The U.S. Department of Defense lacks visibility into software inventories, a review of Marine Corps, Navy, and Air Force commands and divisions reveals.
The audit found that the Marine Corps divisions and the Navy commands had a process in place to prevent duplication when purchasing applications, but the Air Force did not. Moreover, only the U.S. Fleet Forces Command had a process to eliminate duplicative or obsolete software applications.
The newly published DoD report also reveals that none of the reviewed commands or divisions maintained accurate software inventories. This introduces security risks because of the lack of visibility over software inventories and the inability to identify existing vulnerabilities associated with the owned application.
“In addition, the DoD is not realizing the cost savings associated with the elimination of duplicate and obsolete software applications that it has already procured and is paying to maintain,” the Pentagon’s Management of Software Applications report (PDF) reads.
The root cause of the issue, the report claims, is that the DoD Chief Information Officer (CIO) failed to implement an enterprise-wide solution to create a software application inventory in response to Federal Information Technology Acquisition Reform Act requirements. Instead, the CIO limited rationalization to data center consolidation efforts.
Federal and DoD guidance already includes requirements to optimize information technology portfolios, programs, and resources, including software. DoD is required to develop, review, and update an inventory of applications, federal agencies need to ensure they don’t pay for unused software, and CIOs need to identify and reduce duplication and waste within the portfolios, including software.

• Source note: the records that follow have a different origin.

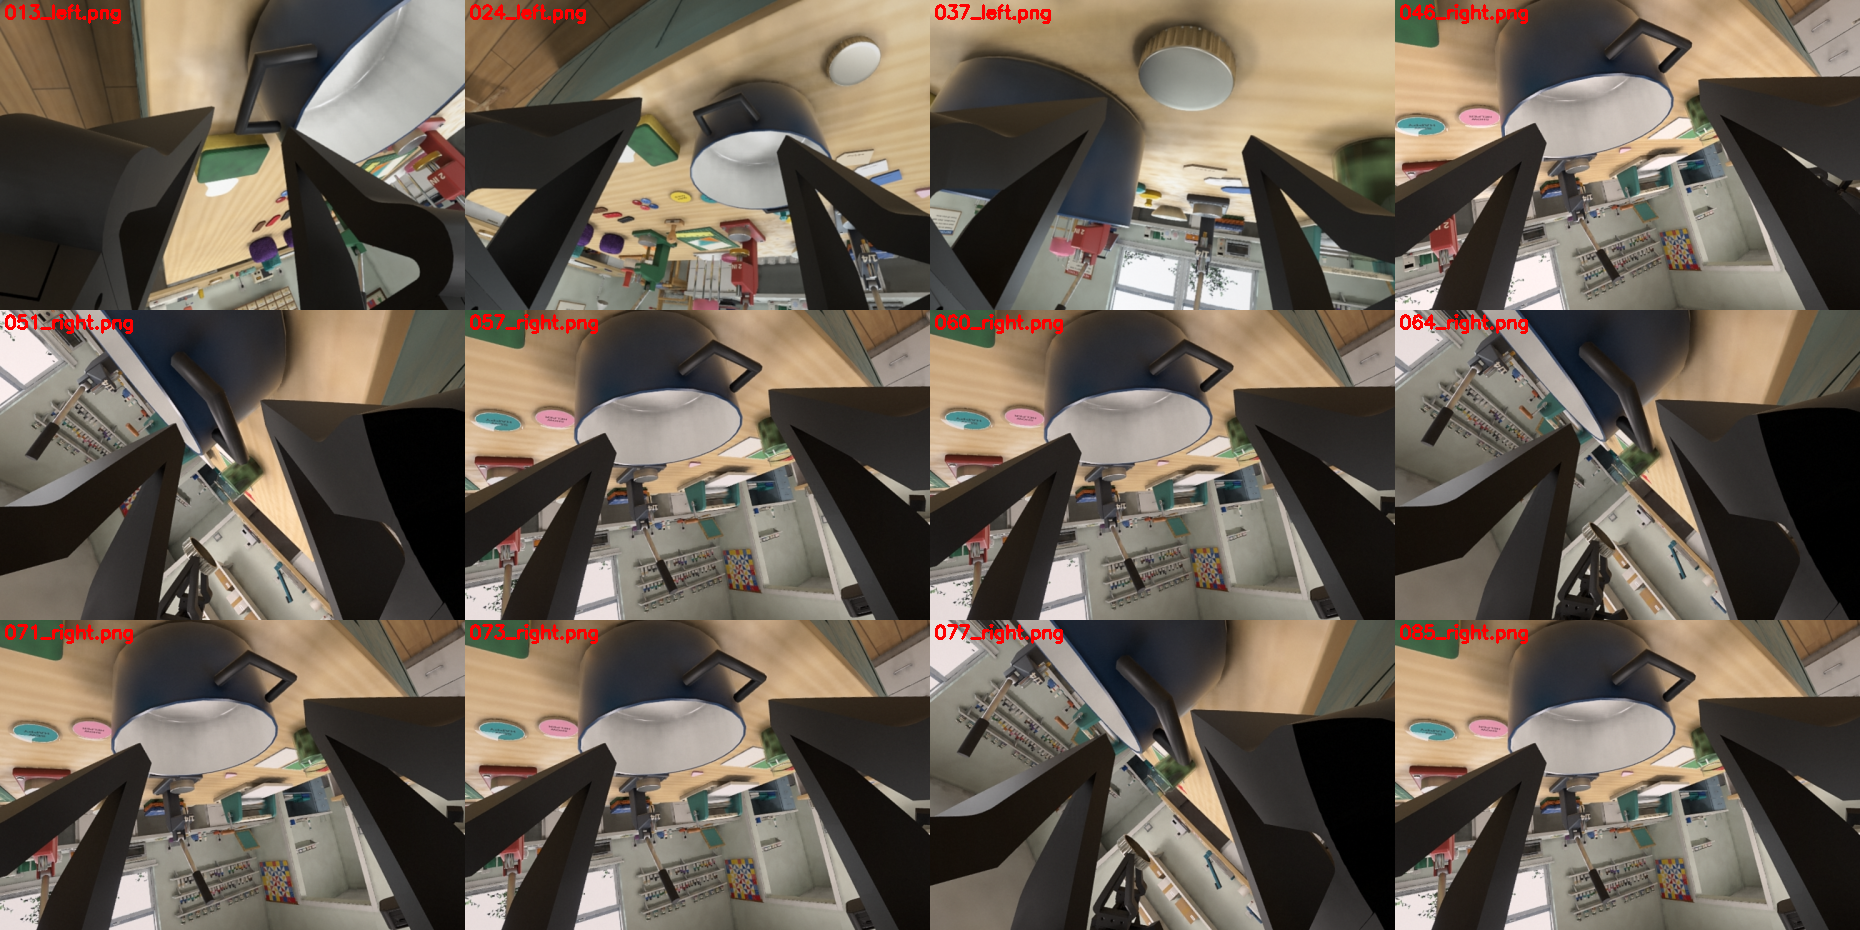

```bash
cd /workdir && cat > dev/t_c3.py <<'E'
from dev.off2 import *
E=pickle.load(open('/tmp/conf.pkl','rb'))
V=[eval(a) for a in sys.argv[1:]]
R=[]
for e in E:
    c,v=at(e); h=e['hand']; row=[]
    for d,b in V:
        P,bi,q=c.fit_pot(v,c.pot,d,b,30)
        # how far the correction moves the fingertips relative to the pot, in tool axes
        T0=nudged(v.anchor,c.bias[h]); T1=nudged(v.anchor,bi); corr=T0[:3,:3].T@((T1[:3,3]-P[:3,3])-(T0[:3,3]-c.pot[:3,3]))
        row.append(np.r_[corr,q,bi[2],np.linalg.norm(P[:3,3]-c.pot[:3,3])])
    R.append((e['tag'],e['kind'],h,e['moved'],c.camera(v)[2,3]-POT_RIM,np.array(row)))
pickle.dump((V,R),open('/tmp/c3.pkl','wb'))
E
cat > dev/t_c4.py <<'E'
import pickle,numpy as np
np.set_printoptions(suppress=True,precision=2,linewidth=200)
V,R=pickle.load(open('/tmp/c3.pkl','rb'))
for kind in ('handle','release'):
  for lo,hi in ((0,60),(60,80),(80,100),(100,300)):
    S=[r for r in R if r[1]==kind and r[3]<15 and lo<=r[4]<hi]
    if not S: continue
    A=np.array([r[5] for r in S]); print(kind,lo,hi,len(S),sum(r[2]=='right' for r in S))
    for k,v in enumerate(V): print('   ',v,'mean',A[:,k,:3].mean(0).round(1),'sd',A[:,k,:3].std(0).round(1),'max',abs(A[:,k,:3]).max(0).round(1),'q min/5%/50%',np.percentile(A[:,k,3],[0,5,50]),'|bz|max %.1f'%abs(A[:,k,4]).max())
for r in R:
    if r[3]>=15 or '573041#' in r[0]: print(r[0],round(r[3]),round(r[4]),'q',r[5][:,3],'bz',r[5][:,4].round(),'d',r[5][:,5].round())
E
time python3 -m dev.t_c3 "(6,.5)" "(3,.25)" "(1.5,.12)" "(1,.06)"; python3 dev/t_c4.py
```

Despite that, a review of seven commands and divisions identified internal control weaknesses related to the DoD’s processes for software application rationalization: there were no processes in place to identify and eliminate duplicative or obsolete applications. The audit focused on the Marine Corps, the Navy, and the Air Force because the Army already performed such a review in its data centers.
The report recommends that the DoD CIO, in coordination with the DoD Chief Management Officer, implements an enterprise-wide process for conducting the software application rationalization process throughout the DoD, as well as guidance requiring the DoD components to conduct software application rationalization.
DoD component CIOs should develop implementing guidance to outline responsibilities and processes for software application rationalization, while also requiring DoD components to regularly validate the accuracy of their owned and in-use applications inventory.
The report also recommends conducting periodic reviews to ensure that duplicate and obsolete software is eliminated. Without a response from the DoD CIO, the recommendations remain unresolved, the report notes.
“We conducted this performance audit from February 2018 through November 2018 in accordance with generally accepted government auditing standards. We believe that the evidence obtained provides a reasonable basis for our findings and conclusions based on our audit objective,” the report reads.